The house was just like my parents had left it, except the old wooden door wouldn’t close against the wind. I propped a chair up against the handle, jimmying it shut as best I could. Cassie watched the operation wordlessly.
I took a step toward her. “Are you okay?”
She turned away, gazing out the window at the darkening horizon. “I’ve been on my own for years. Looking for survivors. I never imagined finding as many as this.” Her shoulders slumped. “Not in my wildest dreams.”
I wanted to reach out and touch her again. Comfort her. Having been away from people for so long, I wondered whether the meeting had simply been too much, too soon. Maybe she just needed space.
After moving the chair from the door I left in search of firewood. A long forgotten pile sat behind the shed. Old rainwater clung to the logs along the top. Pulling my father’s rusty axe from a nearby stump, I used it as a lever to dislodge the dry pieces beneath. The smell of the woods was nice. Carrying a small load of wood, I made my way back to the door. Cassie was watching me through a window, her silhouette just barely visible as the sunset reflected from the pane in bright pinks and dull purples. I smiled. Even her silhouette was beautiful. In a few weeks, with a little more flesh on her bones, she’d be dazzling.
And then I felt it.
Draining from my ear.
I dropped the wood. My hand trailed up, touching the side of my face. My fingers were tipped with red.
Cassie ran out, slamming the door against the frame. She tried to grab my shoulders, but I pushed her back. “Cassie! You . . . you’re a carrier?”
She sobbed, hitting my chest. “I said I was sorry.”
“For . . . this? You knew you would infect me?

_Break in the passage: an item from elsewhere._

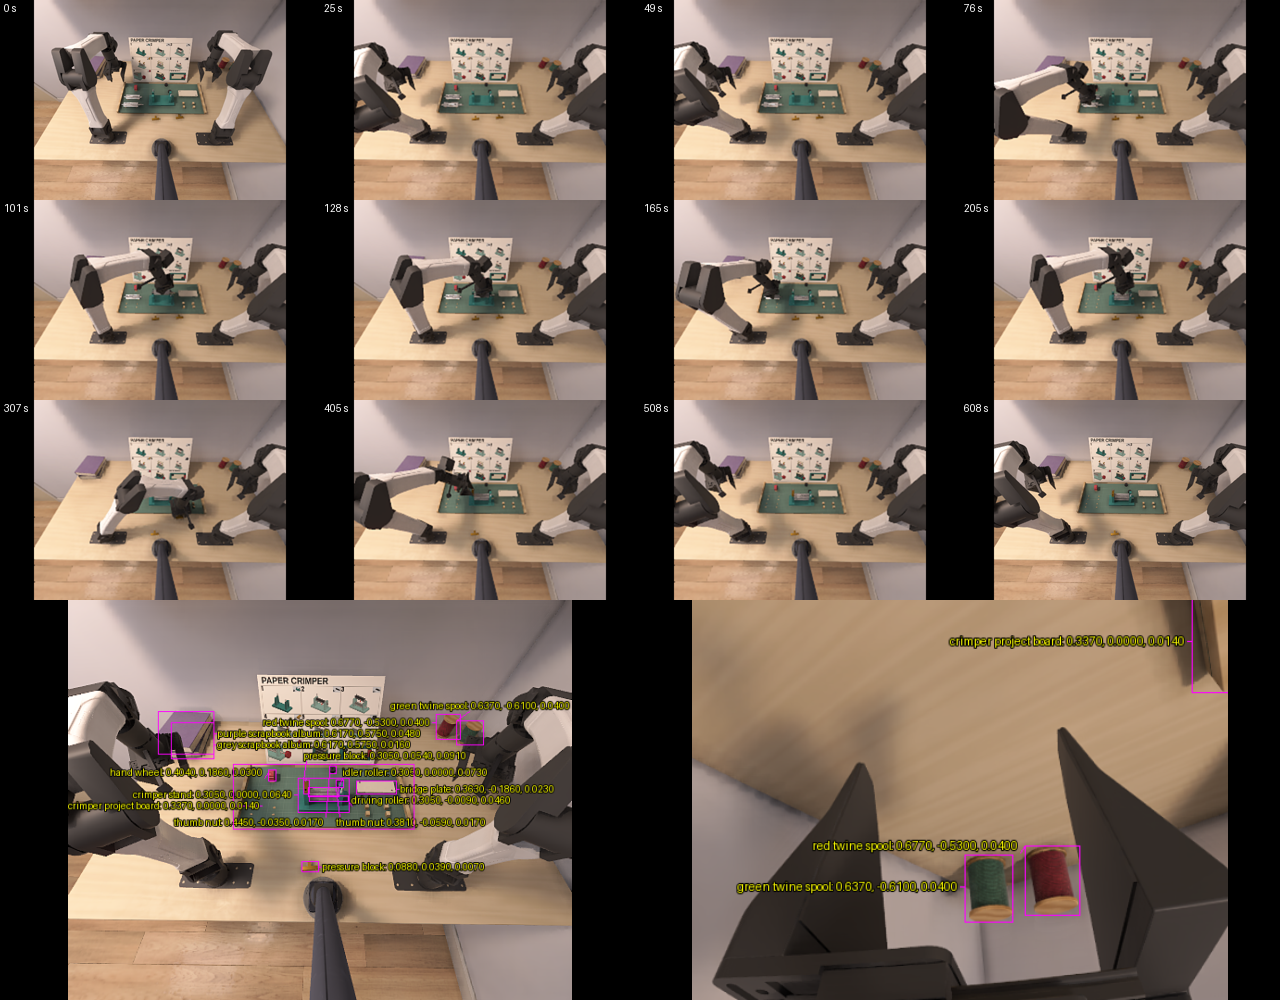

“I—couldn’t be alone anymore.” She grabbed my shirt, pulling me to face her. “I thought maybe it would be safe, after all these years. It was so long since the others died on the boat.”
My skin felt numb. “The others . . . didn’t starve did they?”
She shook her head, not meeting my eye. “I did it.” The words were soft. Barley audible.
“Please . . . I–I didn’t know there were so many of you.”
I raked a hand through my hair and thought of the first time I’d touched her on board the boat. The tear I’d wiped from her cheek.
My handshake with Oliver.
Cassie wiped her face with the back of her arm. “I just needed to be around people again.” She grabbed my hand. “I needed to feel real.”
I sat down on the ground and looked up at the shoes dangling from the power line at the end of the driveway. “You killed us all, Cassie.”
“I’m . . . sorry.”
I refused to answer.
The end. It was hard to spot at first.